3) Start your course project. 

Session 2: Protest, Resistance and Violence

LESSON OBJECTIVES: 

Students will review their homework.

Students will identify Fugitive Slave Act, personal liberty laws, Underground Railroad, Harriet Tubman, Harriet Beecher Stowe, Uncle Tom's Cabin, Kansas-Nebraska Act, John Brown and Bleeding Kansas. 

Students will describe the effects the Fugitive Slave Act had on abolitionist feelings in the North. 

Students will summarize how the Underground Railroad operated.

Students will contrast the Northern and Southern reactions to Uncle Tom's Cabin and the incident between Brooks and Sumner. 

Students will examine the lives of Harrier Beecher Stowe and John Brown.

Students will explain why popular sovereignty was so controversial.

Students will explain why Kansas became a center of controversy over the issue of slavery.

HOMEWORK

1) Complete Section 2 Assessment on page 294.

2) Read pages 295 - 298 in course textbook.

3) Continue working on your course project. 

Session 3: The Birth of the Republican Party

LESSON OBJECTIVES: 

Students will review their homework.

Students will identify Horace Greeley, Franklin Pierce, nativism, Know-Nothing Party, Free-Soil Party, Republican Party, John C. Fremont and James Buchanan. 

Students will describe the effect the Kansas-Nebraska Act had upon the Whig Party.

Students will explain why most free-soilers objected to slavery.

Students will analyze The Impending Crisis of the South. 

Students will summarize some of the cultural conflicts caused by the influx of white settlers into Texas.

Students will explain why the elections of 1856 were important to the growth of the Republican Party. 

HOMEWORK

1) Complete Section 3 Assessment on page 298.

2) Read pages 299 - 307 in course textbook.

3) Complete the questions in the Interact with History on page 307.

4) Continue working on your course project. You will present your project in the next session. 

Session 4: Slavery and Secession

LESSON OBJECTIVES: 

Students will review their homework and present their projects.

Students will identify Abraham Lincoln, Dred Scott, Roger B. Taney, Freeport Doctrine, Harper's Ferry, Confederate States of America, and Jefferson Davis.

Students will examine the history of political debates in the United States.

Students will explain the significance of the Dred Scott decision.

Students will explain why President Buchanan supported the Lecompton constitution. 

Students will compare and contrast Abraham Lincoln's and Stephen A. Douglas' position on slavery.

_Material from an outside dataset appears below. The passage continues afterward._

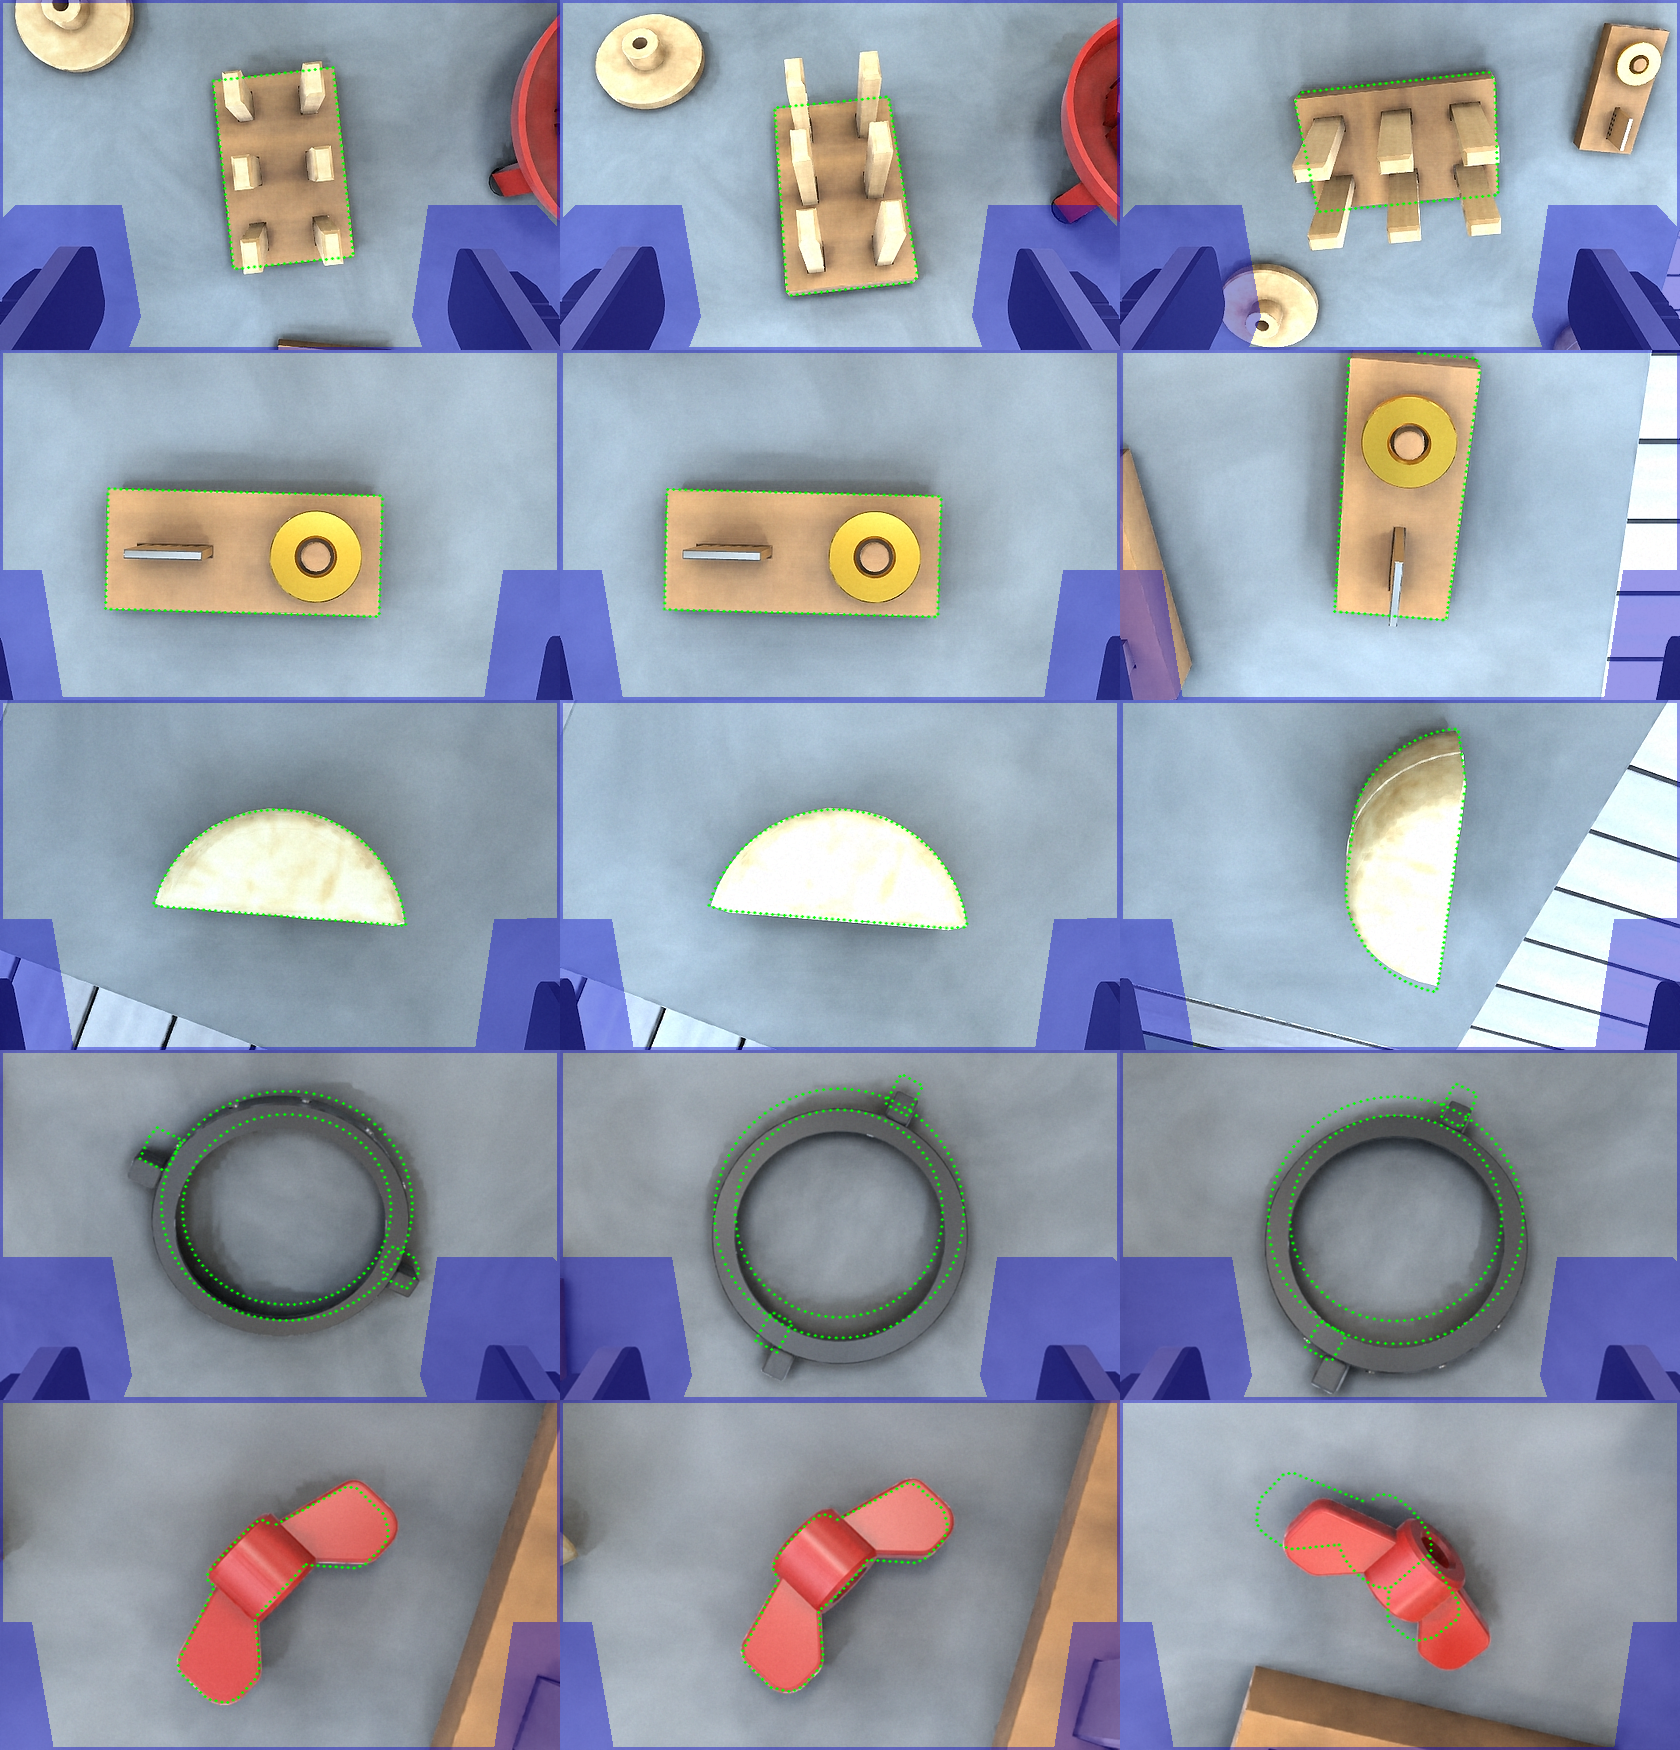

Students will analyze the Panic of 1857.

Students will explain why Harper's Ferry increased tensions between the North and the South.

Students will analyze the evolution of political advertising. 

Students will describe how Abraham Lincoln's election affected the South.

Students will analyze the formation of the Confederate States of America and states' rights.